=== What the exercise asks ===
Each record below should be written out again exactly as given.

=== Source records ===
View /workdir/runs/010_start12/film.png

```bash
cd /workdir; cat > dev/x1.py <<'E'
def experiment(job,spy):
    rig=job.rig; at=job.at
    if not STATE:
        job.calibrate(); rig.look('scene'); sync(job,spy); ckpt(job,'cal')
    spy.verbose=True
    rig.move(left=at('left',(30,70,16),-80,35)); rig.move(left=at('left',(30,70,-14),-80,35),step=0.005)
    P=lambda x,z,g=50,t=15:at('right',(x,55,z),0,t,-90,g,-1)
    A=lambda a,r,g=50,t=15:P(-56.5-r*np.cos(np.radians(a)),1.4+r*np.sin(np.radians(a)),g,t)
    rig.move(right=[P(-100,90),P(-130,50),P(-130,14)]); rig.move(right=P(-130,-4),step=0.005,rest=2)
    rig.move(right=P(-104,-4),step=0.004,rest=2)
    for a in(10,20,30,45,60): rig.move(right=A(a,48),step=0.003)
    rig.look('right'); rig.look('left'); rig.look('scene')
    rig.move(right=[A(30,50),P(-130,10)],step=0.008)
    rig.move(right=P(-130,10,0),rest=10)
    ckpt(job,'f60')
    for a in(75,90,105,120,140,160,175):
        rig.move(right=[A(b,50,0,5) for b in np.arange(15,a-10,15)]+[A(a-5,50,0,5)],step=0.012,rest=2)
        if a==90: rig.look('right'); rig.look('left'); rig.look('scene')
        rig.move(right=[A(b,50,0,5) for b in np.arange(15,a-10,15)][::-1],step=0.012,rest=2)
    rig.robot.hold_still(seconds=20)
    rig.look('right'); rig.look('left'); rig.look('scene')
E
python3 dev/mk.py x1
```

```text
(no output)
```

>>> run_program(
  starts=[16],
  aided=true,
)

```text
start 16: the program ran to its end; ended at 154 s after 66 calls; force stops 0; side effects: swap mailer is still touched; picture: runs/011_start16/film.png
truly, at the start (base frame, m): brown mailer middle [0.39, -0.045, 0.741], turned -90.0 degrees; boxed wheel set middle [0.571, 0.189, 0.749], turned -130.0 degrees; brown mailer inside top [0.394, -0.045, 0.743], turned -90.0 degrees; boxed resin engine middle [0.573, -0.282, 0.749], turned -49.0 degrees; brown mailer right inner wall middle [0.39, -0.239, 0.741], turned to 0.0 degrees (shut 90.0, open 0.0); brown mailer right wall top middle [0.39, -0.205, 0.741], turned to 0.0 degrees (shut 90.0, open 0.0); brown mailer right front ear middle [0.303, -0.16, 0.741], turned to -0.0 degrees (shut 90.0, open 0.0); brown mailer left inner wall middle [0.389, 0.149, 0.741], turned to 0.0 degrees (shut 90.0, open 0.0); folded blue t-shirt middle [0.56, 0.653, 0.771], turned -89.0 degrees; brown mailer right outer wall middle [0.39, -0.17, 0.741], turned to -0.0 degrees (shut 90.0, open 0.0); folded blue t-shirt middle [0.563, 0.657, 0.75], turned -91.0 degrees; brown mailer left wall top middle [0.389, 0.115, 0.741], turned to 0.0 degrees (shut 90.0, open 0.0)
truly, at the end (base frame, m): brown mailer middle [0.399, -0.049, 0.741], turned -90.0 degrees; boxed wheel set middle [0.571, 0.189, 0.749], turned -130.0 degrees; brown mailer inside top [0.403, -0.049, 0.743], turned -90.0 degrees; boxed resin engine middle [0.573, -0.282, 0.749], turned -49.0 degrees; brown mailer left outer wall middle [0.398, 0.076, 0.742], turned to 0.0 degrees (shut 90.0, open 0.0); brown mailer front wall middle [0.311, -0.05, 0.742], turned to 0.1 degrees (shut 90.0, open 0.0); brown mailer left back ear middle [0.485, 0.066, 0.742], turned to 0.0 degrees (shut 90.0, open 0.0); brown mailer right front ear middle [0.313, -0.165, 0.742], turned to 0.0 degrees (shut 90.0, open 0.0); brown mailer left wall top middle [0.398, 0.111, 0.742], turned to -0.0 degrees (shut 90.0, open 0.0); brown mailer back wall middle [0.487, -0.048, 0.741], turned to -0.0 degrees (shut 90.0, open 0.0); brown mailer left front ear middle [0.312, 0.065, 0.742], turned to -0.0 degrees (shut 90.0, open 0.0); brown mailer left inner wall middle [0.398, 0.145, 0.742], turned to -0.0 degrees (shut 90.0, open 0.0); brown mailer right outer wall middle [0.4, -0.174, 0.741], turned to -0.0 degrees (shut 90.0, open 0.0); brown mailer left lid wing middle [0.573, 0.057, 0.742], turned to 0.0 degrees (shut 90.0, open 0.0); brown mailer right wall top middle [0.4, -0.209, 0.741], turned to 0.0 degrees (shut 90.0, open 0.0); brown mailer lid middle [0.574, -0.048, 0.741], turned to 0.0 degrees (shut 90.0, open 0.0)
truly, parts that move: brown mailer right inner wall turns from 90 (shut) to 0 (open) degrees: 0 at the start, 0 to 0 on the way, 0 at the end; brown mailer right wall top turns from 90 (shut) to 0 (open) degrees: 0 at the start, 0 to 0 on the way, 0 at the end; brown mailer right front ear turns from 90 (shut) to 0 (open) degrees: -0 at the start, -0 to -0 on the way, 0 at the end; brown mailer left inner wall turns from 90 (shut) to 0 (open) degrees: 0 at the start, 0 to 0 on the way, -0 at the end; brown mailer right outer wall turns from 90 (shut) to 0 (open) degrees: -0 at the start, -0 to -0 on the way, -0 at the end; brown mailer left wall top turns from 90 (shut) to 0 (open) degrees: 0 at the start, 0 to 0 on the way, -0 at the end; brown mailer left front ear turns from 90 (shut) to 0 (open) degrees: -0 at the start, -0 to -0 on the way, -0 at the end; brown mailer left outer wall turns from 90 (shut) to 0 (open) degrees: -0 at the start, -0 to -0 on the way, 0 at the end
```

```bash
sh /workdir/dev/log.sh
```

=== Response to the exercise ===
View /workdir/runs/010_start12/film.png

```bash
cd /workdir; cat > dev/x1.py <<'E'
def experiment(job,spy):
    rig=job.rig; at=job.at
    if not STATE:
        job.calibrate(); rig.look('scene'); sync(job,spy); ckpt(job,'cal')
    spy.verbose=True
    rig.move(left=at('left',(30,70,16),-80,35)); rig.move(left=at('left',(30,70,-14),-80,35),step=0.005)
    P=lambda x,z,g=50,t=15:at('right',(x,55,z),0,t,-90,g,-1)
    A=lambda a,r,g=50,t=15:P(-56.5-r*np.cos(np.radians(a)),1.4+r*np.sin(np.radians(a)),g,t)
    rig.move(right=[P(-100,90),P(-130,50),P(-130,14)]); rig.move(right=P(-130,-4),step=0.005,rest=2)
    rig.move(right=P(-104,-4),step=0.004,rest=2)
    for a in(10,20,30,45,60): rig.move(right=A(a,48),step=0.003)
    rig.look('right'); rig.look('left'); rig.look('scene')
    rig.move(right=[A(30,50),P(-130,10)],step=0.008)
    rig.move(right=P(-130,10,0),rest=10)
    ckpt(job,'f60')
    for a in(75,90,105,120,140,160,175):
        rig.move(right=[A(b,50,0,5) for b in np.arange(15,a-10,15)]+[A(a-5,50,0,5)],step=0.012,rest=2)
        if a==90: rig.look('right'); rig.look('left'); rig.look('scene')
        rig.move(right=[A(b,50,0,5) for b in np.arange(15,a-10,15)][::-1],step=0.012,rest=2)
    rig.robot.hold_still(seconds=20)
    rig.look('right'); rig.look('left'); rig.look('scene')
E
python3 dev/mk.py x1
```

```text
(no output)
```

>>> run_program(
  starts=[16],
  aided=true,
)

```text
start 16: the program ran to its end; ended at 154 s after 66 calls; force stops 0; side effects: swap mailer is still touched; picture: runs/011_start16/film.png
truly, at the start (base frame, m): brown mailer middle [0.39, -0.045, 0.741], turned -90.0 degrees; boxed wheel set middle [0.571, 0.189, 0.749], turned -130.0 degrees; brown mailer inside top [0.394, -0.045, 0.743], turned -90.0 degrees; boxed resin engine middle [0.573, -0.282, 0.749], turned -49.0 degrees; brown mailer right inner wall middle [0.39, -0.239, 0.741], turned to 0.0 degrees (shut 90.0, open 0.0); brown mailer right wall top middle [0.39, -0.205, 0.741], turned to 0.0 degrees (shut 90.0, open 0.0); brown mailer right front ear middle [0.303, -0.16, 0.741], turned to -0.0 degrees (shut 90.0, open 0.0); brown mailer left inner wall middle [0.389, 0.149, 0.741], turned to 0.0 degrees (shut 90.0, open 0.0); folded blue t-shirt middle [0.56, 0.653, 0.771], turned -89.0 degrees; brown mailer right outer wall middle [0.39, -0.17, 0.741], turned to -0.0 degrees (shut 90.0, open 0.0); folded blue t-shirt middle [0.563, 0.657, 0.75], turned -91.0 degrees; brown mailer left wall top middle [0.389, 0.115, 0.741], turned to 0.0 degrees (shut 90.0, open 0.0)
truly, at the end (base frame, m): brown mailer middle [0.399, -0.049, 0.741], turned -90.0 degrees; boxed wheel set middle [0.571, 0.189, 0.749], turned -130.0 degrees; brown mailer inside top [0.403, -0.049, 0.743], turned -90.0 degrees; boxed resin engine middle [0.573, -0.282, 0.749], turned -49.0 degrees; brown mailer left outer wall middle [0.398, 0.076, 0.742], turned to 0.0 degrees (shut 90.0, open 0.0); brown mailer front wall middle [0.311, -0.05, 0.742], turned to 0.1 degrees (shut 90.0, open 0.0); brown mailer left back ear middle [0.485, 0.066, 0.742], turned to 0.0 degrees (shut 90.0, open 0.0); brown mailer right front ear middle [0.313, -0.165, 0.742], turned to 0.0 degrees (shut 90.0, open 0.0); brown mailer left wall top middle [0.398, 0.111, 0.742], turned to -0.0 degrees (shut 90.0, open 0.0); brown mailer back wall middle [0.487, -0.048, 0.741], turned to -0.0 degrees (shut 90.0, open 0.0); brown mailer left front ear middle [0.312, 0.065, 0.742], turned to -0.0 degrees (shut 90.0, open 0.0); brown mailer left inner wall middle [0.398, 0.145, 0.742], turned to -0.0 degrees (shut 90.0, open 0.0); brown mailer right outer wall middle [0.4, -0.174, 0.741], turned to -0.0 degrees (shut 90.0, open 0.0); brown mailer left lid wing middle [0.573, 0.057, 0.742], turned to 0.0 degrees (shut 90.0, open 0.0); brown mailer right wall top middle [0.4, -0.209, 0.741], turned to 0.0 degrees (shut 90.0, open 0.0); brown mailer lid middle [0.574, -0.048, 0.741], turned to 0.0 degrees (shut 90.0, open 0.0)
truly, parts that move: brown mailer right inner wall turns from 90 (shut) to 0 (open) degrees: 0 at the start, 0 to 0 on the way, 0 at the end; brown mailer right wall top turns from 90 (shut) to 0 (open) degrees: 0 at the start, 0 to 0 on the way, 0 at the end; brown mailer right front ear turns from 90 (shut) to 0 (open) degrees: -0 at the start, -0 to -0 on the way, 0 at the end; brown mailer left inner wall turns from 90 (shut) to 0 (open) degrees: 0 at the start, 0 to 0 on the way, -0 at the end; brown mailer right outer wall turns from 90 (shut) to 0 (open) degrees: -0 at the start, -0 to -0 on the way, -0 at the end; brown mailer left wall top turns from 90 (shut) to 0 (open) degrees: 0 at the start, 0 to 0 on the way, -0 at the end; brown mailer left front ear turns from 90 (shut) to 0 (open) degrees: -0 at the start, -0 to -0 on the way, -0 at the end; brown mailer left outer wall turns from 90 (shut) to 0 (open) degrees: -0 at the start, -0 to -0 on the way, 0 at the end
```

```bash
sh /workdir/dev/log.sh
```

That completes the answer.